Los Miserables
Autor: Víctor Hugo
Tercera Parte: Marius
Libro quinto
Excelencia de la desdicha
Cap VI : El sustituto.
Quiso el azar que el regimiento del teniente Théodule llegase en guarnición a París. Esto le dio otra idea a la señorita Gillenormand. La primera vez se le había ocurrido que Théodule vigilase a Marius; ahora tramó que Théodule fuese el sustituto de Marius.
Por si acaso, por si el abuelo estuviera notando la inconcreta necesidad de un rostro joven en la casa, porque esos resplandores de aurora a veces les endulzan la vida a las ruinas, parecía oportuno dar con otro Marius. «¿Por qué no? —pensó la señorita Gillenormand—; será una simple errata como las que me encuentro en los libros: Marius, léase Théodule.»
Un sobrino nieto es más o menos un nieto; a falta de un abogado, bien está un lancero.
Una mañana en que el señor Gillenormand estaba leyendo La Quotidienne o algo por el estilo entró su hija y le dijo con su voz más dulce, pues estaba hablando de su favorito:
—Padre, va a venir esta mañana Théodule a presentarle sus respetos.
—¿Y quién es ese Théodule?
—Su sobrino nieto.
—¡Ah! —dijo el abuelo.
Después siguió leyendo, se olvidó por completo de ese sobrino nieto que no era sino un Théodule cualquiera y no tardó en ponerse de muy mal humor, cosa que le sucedía casi siempre cuando leía. La «hoja» que tenía en la mano, monárquica por lo demás, ni que decir tiene, anunciaba para el día siguiente, sin ningún agrado, uno de los sucesos menudos del París de entonces: que los estudiantes de las facultades de Derecho y de Medicina iban a reunirse en la plaza de Le Panthéon a mediodía para deliberar. Se trataba de uno de los asuntos del momento, de la artillería de la Guardia Nacional y de un conflicto entre el ministro de la Guerra y la «milicia ciudadana» acerca de los cañones colocados en el patio del Louvre. Los estudiantes iban a «deliberar» al respecto. No hacía falta mucho más para amostazar al señor Gillenormand.
Se acordó de Marius, que era estudiante y, probablemente, iría, como los demás, a «deliberar a mediodía en la plaza de Le Pantheón».

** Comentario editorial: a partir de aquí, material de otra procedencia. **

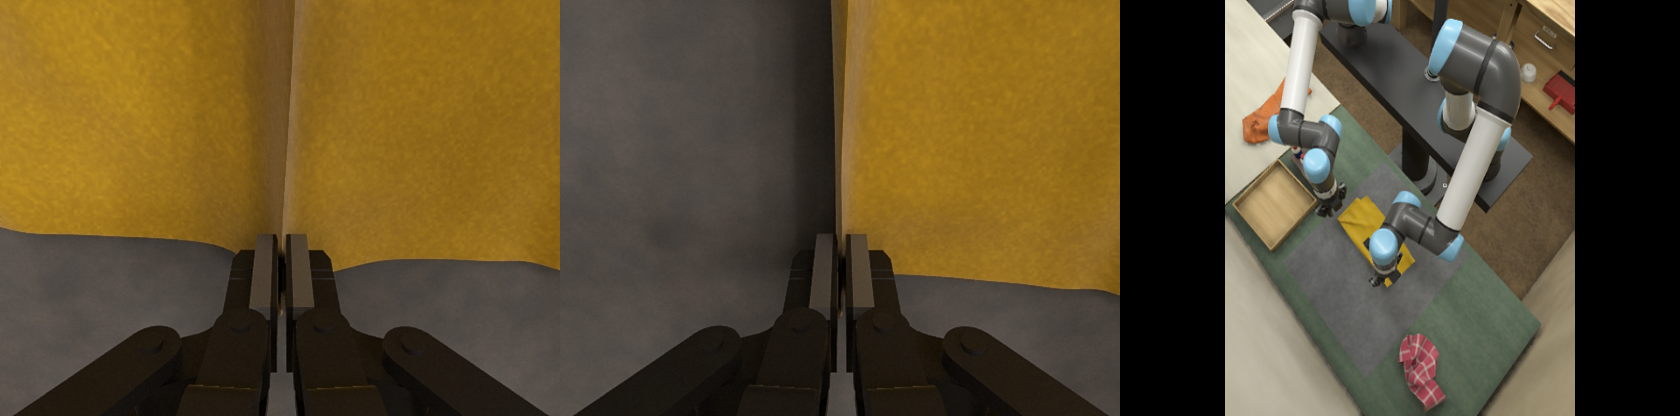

Cuando andaba con esos pensamientos penosos, entró el teniente Théodule de paisano, decisión hábil; la señorita Gillenormand lo hizo pasar discretamente. El lancero se había echado esta cuenta: ese druida viejo no tiene todo el dinero invertido en renta vitalicia. Merece la pena quitarse el uniforme de vez en cuando.
La señorita Gillenormand le dijo en voz alta a su padre:
—Su sobrino nieto, Théodule.
Y, por lo bajo, al teniente:
—Dale la razón en todo.
Y se retiró.
El teniente, poco acostumbrado a encuentros tan venerables, balbució con cierta timidez: «¿Cómo está, tío?», e hizo un saludo mixto compuesto del esbozo involuntario y automático del saludo militar, que acabó como un saludo civil.
—Ah, ¿es usted? Muy bien, siéntese —dijo el anciano.
Y acto seguido se olvidó por completo del lancero.
Théodule se sentó y el señor Gillenormand se puso de pie.
El señor Gillenormand empezó a dar paseos arriba y abajo, con las manos metidas en los bolsillos, hablando en voz alta; los viejos dedos manoseaban con irritación los dos relojes que llevaba en ambos bolsillos del chaleco.